Who Has the Right to Tell Their Story?

Cherilyn Christen Clough
5 min readDec 13, 2022

The quandary for Harry and Meghan

Photo by King’s Church International on Unsplash

Before Prince Harry and Meghan Markle’s docuseries dropped on Netflix, the British press and the House of Windsor assumed the worst. Prince William even promised to set the record straight if necessary. These were bold words in a family where “Keep calm and carry on” has been the motto.

In the United States, a reporter on a major news network asked, “Why would the Sussexes even want to tell their story — if they want peace, why don’t they just disappear and live a quiet life?”

The Prince has probably had many fantasies about living a quiet life, but when you’re born to one of the most admired women in the world, and grandson to the longest reigning monarch, disappearing into obscurity isn’t an option.

Harry’s entire life has been a game of cat and mouse with the press. At first, it was with his mother, Princess Diana, running from and sometimes confronting the paparazzi, and later, after her tragic death, they began to follow him. Harry describes how the press drove off potential girlfriends throughout his dating days. He would’ve disappeared years ago if it was that easy.

Harry went to Botswana to get out of the public eye and find a space to be himself. Later, he took Meghan there, camping in a tent because he wanted them to know each other without the interference of the press.

When the world has been watching your entire life unfold, when people feel you’re their common property and owe them a picture before you can ski or go on a date, when people who don’t know you write articles every time you appear on the street, there comes a day when a person wants to tell their own story.

But can someone who has spent their entire life in the public eye tell their own story? And if they do, what will be the stakes? Will it sever them completely from the people they grew up with? Will it cost everything when they walk away? This is the quandary that Harry had to face. And he didn’t take the easy way out. He chose to tell his story with the woman he loves, which basically meant the end of life as he knew it.

It must be liberating for the Prince to finally be able to speak for himself. To control how his story is portrayed. And for Meghan, who has toxic, lying family members, it must be freeing to set the record straight on all the gossip. But this documentary is more than a story.
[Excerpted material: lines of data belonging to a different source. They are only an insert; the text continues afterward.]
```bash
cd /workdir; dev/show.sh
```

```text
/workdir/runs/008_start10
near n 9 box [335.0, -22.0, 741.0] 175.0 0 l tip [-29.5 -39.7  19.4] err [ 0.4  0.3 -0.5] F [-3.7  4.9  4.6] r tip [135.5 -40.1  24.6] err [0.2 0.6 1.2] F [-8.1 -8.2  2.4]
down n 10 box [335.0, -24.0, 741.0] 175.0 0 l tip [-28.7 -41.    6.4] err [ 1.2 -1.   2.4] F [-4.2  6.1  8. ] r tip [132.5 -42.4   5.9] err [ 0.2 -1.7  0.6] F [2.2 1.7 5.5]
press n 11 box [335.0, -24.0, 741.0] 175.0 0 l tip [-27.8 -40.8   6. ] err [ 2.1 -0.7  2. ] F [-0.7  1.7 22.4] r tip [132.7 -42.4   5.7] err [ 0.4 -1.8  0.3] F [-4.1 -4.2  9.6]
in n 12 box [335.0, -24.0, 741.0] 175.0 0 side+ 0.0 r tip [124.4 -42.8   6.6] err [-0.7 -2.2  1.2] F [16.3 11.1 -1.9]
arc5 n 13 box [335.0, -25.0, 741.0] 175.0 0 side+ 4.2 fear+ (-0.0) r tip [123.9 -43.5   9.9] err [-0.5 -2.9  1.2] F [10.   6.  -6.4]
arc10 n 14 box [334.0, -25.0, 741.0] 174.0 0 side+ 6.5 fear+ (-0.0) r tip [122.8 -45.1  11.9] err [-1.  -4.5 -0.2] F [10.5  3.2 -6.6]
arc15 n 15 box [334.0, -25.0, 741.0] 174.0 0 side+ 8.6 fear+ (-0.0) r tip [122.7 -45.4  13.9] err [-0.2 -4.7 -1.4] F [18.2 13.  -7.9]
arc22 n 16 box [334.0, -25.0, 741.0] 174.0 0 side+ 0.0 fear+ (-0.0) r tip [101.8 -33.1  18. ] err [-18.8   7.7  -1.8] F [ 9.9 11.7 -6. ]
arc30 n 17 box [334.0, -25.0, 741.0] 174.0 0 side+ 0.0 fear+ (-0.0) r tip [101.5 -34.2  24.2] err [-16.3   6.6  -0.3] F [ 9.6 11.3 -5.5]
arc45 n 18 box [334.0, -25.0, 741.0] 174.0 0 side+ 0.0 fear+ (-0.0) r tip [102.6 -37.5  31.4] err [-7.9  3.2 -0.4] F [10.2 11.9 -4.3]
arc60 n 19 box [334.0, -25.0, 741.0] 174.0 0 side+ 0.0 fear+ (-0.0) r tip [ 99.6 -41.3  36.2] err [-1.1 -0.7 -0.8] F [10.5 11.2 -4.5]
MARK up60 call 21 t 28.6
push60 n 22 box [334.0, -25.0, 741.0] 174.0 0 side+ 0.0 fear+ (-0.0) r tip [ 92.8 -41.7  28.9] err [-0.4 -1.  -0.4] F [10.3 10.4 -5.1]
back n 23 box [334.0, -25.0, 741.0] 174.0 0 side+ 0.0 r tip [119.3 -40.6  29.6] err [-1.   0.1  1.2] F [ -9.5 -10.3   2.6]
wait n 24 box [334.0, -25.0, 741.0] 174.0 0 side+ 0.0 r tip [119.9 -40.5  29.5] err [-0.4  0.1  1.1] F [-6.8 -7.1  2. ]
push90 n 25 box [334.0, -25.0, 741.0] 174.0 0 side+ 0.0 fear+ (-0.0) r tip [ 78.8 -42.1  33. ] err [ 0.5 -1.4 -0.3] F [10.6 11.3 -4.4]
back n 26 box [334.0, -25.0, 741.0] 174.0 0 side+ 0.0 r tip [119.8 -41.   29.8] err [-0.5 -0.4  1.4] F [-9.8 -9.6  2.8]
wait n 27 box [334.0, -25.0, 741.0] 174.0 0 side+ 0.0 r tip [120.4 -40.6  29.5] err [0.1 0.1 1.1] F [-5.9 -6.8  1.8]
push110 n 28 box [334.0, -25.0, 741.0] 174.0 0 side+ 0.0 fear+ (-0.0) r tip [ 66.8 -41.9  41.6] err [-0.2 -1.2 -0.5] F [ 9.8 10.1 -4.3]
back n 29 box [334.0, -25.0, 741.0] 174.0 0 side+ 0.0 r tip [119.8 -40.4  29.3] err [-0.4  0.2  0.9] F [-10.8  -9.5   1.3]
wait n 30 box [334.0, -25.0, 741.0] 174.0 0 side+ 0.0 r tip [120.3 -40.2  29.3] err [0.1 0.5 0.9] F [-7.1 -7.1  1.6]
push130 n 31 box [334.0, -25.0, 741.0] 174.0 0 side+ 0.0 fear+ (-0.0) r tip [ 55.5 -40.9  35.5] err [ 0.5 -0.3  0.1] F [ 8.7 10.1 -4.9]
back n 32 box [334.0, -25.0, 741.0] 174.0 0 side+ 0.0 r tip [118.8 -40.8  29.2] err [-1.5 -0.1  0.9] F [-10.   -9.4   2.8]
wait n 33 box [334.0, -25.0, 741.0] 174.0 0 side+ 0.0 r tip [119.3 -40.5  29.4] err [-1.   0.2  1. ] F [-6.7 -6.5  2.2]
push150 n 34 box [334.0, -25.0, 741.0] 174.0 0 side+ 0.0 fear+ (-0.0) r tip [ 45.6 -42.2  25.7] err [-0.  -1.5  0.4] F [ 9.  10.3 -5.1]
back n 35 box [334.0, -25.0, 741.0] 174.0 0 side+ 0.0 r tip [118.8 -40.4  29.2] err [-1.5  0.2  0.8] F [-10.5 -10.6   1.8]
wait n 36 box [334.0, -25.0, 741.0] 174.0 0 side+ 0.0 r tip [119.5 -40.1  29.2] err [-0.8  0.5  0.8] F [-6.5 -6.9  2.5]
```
It’s a clearing of the air so they can move forward to bigger and better things.

Long before they met, Harry and Meghan were activists seeking ways to improve the world. Combining their vision with their Archewell Foundation, they plan to motivate others and change the world with love. This documentary isn’t a cry for attention or even a plot to destroy the royal family, as some suggest. This is not about the royal family as much as it’s about restoring credibility in response to all the lies told about them.

As we’ve seen in the United States, racism sells papers and destroys lives. By falling in love with a woman of mixed race, Prince Harry has changed the course of his blueblood life. The result is an exciting and beautiful love story that some in the royal family would like to forget, but Haz and Meg refuse to be quiet.

Of course, whenever someone tells their story, another family member usually disagrees. The bottom line is that no two people raised in the same home will see eye to eye on everything. And that’s okay. People can tell their own stories, and if the family circle is a place of respect, members will appreciate the different points of view.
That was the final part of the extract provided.